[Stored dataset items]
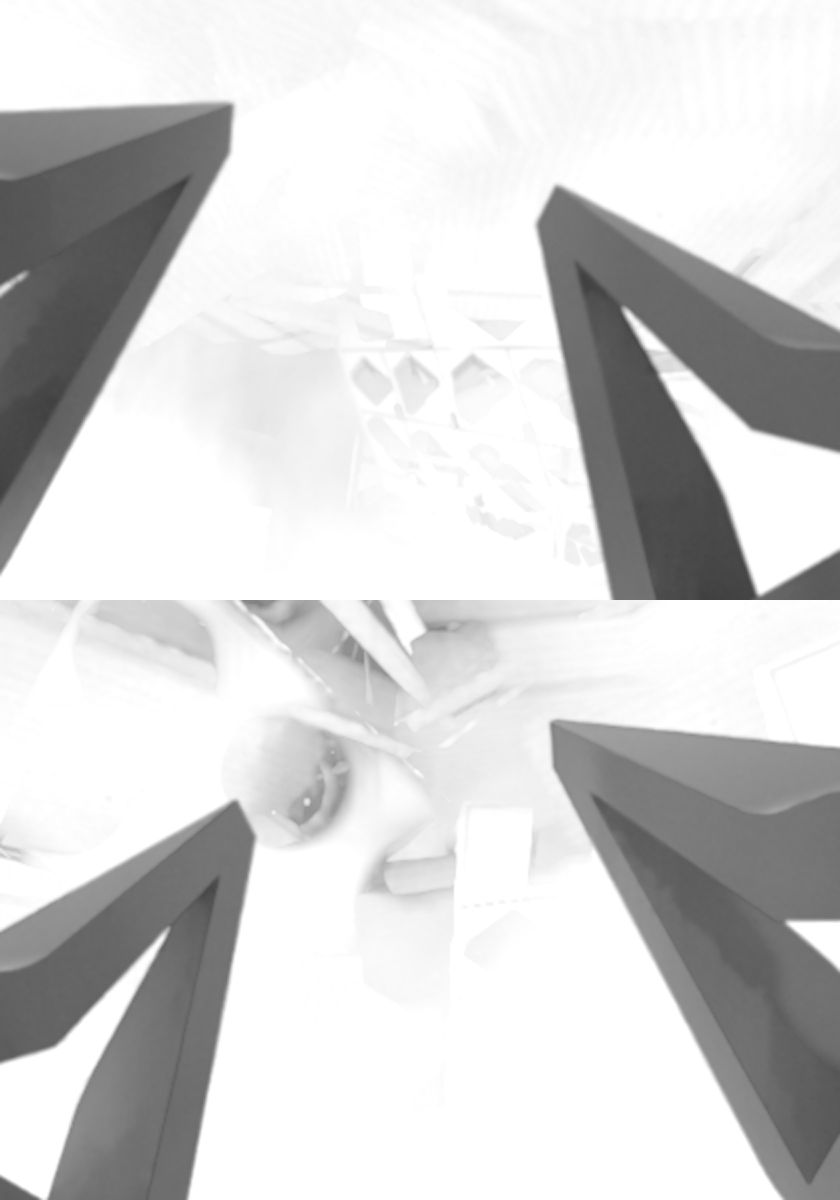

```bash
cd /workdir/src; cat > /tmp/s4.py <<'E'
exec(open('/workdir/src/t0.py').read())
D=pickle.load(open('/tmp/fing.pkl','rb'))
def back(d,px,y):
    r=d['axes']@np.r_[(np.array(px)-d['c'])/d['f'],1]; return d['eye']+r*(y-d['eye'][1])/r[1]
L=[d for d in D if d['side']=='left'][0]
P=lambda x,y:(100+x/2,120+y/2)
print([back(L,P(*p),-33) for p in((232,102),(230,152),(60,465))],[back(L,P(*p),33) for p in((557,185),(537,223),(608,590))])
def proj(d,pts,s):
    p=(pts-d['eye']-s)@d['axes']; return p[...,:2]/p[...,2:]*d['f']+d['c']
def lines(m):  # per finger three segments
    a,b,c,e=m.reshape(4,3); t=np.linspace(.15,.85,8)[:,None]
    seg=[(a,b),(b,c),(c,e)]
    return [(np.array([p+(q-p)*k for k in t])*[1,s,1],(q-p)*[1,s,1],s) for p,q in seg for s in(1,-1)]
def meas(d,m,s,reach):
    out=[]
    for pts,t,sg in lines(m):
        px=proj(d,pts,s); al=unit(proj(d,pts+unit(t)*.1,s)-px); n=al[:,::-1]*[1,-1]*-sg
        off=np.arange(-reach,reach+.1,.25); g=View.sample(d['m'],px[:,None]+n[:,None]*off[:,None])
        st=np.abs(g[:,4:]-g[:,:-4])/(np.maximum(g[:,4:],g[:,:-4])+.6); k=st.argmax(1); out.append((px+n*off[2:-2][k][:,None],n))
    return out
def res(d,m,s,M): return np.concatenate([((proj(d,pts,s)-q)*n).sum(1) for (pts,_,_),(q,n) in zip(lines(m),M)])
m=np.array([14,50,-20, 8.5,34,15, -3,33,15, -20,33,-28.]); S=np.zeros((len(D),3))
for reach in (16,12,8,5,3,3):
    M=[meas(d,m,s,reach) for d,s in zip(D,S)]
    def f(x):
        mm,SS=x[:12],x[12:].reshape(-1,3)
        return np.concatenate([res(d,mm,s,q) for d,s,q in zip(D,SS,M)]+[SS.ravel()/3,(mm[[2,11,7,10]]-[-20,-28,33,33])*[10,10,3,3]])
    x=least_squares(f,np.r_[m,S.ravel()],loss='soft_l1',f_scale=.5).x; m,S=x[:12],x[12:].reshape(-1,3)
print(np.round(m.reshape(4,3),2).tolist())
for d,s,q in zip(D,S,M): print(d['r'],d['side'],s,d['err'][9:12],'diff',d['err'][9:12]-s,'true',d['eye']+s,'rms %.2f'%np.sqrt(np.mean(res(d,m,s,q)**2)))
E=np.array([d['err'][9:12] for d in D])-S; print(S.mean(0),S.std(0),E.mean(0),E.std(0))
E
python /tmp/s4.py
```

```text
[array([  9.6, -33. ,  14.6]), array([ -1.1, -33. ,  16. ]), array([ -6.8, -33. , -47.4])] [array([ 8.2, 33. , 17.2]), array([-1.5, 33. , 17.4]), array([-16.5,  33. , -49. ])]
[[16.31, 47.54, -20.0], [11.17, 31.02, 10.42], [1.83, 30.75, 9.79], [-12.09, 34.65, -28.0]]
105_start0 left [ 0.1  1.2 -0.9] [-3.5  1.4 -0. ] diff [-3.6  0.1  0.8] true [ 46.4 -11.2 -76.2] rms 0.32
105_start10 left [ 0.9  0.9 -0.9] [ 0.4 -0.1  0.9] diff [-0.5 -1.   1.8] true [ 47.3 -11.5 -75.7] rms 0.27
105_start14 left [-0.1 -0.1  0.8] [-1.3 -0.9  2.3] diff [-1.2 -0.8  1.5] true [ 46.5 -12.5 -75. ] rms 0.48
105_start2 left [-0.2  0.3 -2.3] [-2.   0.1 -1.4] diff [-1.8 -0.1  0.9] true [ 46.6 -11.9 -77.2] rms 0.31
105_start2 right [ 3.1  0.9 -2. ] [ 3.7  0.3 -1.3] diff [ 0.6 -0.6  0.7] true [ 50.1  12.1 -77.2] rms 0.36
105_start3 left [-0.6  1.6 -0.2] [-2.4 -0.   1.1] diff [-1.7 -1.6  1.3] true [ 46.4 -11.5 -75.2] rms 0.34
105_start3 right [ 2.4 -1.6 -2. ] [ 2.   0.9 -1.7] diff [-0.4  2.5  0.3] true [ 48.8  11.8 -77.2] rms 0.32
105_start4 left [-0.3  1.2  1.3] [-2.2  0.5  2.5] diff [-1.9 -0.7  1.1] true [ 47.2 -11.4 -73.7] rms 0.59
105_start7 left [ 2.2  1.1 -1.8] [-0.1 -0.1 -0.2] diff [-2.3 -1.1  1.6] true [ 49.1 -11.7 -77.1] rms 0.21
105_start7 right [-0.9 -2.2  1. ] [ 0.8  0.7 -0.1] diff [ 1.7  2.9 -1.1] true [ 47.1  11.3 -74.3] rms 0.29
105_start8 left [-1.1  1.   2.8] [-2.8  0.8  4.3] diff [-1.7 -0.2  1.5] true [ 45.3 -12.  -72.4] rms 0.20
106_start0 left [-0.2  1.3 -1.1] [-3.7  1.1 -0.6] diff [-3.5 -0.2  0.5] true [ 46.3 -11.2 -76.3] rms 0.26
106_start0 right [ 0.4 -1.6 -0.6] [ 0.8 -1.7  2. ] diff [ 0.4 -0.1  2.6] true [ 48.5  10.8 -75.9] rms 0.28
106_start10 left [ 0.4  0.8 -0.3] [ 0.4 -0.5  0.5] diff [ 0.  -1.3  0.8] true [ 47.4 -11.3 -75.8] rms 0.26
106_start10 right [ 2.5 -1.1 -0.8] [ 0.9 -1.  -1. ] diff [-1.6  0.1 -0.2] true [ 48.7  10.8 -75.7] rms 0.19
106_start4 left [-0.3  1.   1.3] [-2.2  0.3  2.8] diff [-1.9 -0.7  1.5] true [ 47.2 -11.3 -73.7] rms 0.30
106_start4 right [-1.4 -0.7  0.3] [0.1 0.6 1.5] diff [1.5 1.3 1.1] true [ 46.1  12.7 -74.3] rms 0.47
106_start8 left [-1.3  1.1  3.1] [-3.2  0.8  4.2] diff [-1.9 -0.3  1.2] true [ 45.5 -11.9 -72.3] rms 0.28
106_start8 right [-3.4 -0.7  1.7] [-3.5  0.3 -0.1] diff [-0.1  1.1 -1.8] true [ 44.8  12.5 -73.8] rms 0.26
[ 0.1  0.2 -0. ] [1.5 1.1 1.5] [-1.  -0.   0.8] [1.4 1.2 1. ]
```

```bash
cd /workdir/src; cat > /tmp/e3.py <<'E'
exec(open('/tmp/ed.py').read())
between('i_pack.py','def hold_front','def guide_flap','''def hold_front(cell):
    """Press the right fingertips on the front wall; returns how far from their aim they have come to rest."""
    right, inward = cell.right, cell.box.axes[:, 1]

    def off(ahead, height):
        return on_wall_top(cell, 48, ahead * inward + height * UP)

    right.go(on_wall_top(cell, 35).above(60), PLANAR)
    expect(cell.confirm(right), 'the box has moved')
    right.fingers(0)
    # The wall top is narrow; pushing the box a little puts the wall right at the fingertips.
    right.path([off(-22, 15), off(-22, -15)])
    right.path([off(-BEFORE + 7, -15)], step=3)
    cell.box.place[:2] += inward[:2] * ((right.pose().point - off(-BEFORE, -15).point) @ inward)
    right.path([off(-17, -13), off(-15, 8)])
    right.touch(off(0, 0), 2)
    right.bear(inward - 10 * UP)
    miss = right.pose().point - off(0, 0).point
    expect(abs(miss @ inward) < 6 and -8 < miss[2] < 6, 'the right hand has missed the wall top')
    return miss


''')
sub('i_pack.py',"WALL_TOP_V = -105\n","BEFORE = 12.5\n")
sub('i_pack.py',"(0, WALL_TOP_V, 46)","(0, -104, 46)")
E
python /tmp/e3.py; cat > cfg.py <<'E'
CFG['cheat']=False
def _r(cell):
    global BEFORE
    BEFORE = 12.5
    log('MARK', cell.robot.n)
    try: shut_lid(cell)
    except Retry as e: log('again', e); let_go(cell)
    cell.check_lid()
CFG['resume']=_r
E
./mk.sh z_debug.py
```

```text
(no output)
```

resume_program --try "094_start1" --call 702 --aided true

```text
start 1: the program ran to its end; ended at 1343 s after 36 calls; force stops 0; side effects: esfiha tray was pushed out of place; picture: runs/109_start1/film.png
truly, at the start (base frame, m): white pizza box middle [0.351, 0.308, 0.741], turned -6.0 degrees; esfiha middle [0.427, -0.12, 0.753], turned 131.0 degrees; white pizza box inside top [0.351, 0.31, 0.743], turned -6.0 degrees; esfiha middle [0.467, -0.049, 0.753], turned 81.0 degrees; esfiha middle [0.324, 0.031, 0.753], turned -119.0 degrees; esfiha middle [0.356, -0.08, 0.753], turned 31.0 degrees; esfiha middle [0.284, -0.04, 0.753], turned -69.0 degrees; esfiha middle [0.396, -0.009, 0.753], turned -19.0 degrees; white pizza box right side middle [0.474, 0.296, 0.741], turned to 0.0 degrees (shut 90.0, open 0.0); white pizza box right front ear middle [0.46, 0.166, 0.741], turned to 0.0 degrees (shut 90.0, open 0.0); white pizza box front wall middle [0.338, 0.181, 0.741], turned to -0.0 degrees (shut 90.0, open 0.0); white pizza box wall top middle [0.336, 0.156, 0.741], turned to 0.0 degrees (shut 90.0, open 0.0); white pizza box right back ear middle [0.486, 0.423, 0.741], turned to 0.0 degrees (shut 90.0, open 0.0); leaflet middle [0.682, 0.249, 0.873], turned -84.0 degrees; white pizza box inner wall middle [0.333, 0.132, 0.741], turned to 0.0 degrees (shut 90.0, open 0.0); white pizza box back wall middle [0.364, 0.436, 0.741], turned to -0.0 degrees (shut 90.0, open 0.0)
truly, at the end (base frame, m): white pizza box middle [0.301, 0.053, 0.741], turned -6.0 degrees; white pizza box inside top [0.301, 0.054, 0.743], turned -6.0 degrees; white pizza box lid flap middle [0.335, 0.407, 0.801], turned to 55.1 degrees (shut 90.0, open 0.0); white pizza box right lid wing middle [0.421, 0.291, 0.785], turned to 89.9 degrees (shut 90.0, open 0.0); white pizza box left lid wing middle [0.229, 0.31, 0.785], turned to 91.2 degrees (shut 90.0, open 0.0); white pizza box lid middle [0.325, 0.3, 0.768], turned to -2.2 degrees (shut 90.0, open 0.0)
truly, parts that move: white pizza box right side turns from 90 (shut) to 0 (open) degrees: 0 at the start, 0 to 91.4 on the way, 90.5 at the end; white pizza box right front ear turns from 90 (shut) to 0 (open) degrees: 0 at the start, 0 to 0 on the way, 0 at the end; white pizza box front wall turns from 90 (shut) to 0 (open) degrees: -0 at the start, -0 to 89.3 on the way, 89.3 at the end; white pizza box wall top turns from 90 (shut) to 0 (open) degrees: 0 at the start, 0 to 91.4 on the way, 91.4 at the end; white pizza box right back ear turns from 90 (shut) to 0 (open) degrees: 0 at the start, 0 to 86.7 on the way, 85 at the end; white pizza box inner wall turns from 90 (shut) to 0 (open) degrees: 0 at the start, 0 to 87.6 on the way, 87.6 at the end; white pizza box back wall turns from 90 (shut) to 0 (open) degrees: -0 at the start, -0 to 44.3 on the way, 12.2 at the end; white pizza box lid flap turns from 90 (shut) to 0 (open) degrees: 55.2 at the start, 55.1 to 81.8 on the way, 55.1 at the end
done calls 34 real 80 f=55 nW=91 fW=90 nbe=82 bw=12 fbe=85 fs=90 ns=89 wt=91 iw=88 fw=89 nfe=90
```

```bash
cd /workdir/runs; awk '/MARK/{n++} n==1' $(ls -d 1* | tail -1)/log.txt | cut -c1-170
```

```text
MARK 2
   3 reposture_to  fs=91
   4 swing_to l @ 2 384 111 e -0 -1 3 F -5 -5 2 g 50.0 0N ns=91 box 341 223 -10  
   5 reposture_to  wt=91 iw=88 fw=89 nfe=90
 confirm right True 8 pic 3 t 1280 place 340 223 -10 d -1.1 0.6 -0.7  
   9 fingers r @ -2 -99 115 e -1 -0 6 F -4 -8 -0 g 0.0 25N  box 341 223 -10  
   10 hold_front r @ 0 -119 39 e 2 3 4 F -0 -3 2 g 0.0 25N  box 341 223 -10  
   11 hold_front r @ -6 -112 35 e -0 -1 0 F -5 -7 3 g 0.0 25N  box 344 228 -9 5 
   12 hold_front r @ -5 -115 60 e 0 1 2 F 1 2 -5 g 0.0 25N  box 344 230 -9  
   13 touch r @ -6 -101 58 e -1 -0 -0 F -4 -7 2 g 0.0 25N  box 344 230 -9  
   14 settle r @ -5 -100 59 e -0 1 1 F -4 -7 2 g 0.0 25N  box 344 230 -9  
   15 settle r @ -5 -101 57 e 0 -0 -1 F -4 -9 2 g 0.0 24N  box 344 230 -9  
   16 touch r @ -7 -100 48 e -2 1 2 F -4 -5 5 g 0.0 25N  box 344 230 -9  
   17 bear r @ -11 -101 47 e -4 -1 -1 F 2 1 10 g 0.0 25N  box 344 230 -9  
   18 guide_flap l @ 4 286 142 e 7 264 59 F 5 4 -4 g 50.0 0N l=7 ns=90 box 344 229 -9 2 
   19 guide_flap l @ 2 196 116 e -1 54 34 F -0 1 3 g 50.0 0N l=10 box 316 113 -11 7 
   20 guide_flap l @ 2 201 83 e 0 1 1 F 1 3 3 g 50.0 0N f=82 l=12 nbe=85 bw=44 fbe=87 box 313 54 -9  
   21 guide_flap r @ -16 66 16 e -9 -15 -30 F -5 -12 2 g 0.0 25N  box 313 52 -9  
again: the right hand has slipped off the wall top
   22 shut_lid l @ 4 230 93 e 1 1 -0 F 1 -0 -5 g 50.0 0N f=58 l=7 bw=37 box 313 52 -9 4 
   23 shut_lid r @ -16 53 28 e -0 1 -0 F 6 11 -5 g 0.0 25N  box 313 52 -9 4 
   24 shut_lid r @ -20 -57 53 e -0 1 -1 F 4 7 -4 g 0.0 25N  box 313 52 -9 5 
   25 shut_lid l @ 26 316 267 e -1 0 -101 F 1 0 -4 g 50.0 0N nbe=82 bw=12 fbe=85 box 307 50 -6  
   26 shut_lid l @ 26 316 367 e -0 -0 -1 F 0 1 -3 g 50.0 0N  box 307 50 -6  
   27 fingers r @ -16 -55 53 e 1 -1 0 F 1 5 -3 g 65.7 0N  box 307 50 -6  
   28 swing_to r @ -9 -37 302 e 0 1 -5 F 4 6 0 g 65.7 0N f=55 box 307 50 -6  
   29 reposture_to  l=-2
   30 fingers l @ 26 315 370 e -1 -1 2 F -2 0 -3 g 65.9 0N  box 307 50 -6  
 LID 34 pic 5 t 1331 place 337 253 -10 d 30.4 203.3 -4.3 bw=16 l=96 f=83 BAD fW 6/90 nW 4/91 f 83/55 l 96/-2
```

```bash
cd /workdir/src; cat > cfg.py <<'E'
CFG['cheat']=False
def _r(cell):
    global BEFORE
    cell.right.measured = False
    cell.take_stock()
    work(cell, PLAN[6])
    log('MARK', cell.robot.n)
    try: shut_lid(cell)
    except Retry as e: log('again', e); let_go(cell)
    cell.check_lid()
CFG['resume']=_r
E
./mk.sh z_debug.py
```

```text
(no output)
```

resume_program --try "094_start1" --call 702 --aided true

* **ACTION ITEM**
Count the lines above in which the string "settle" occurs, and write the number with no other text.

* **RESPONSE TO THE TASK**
2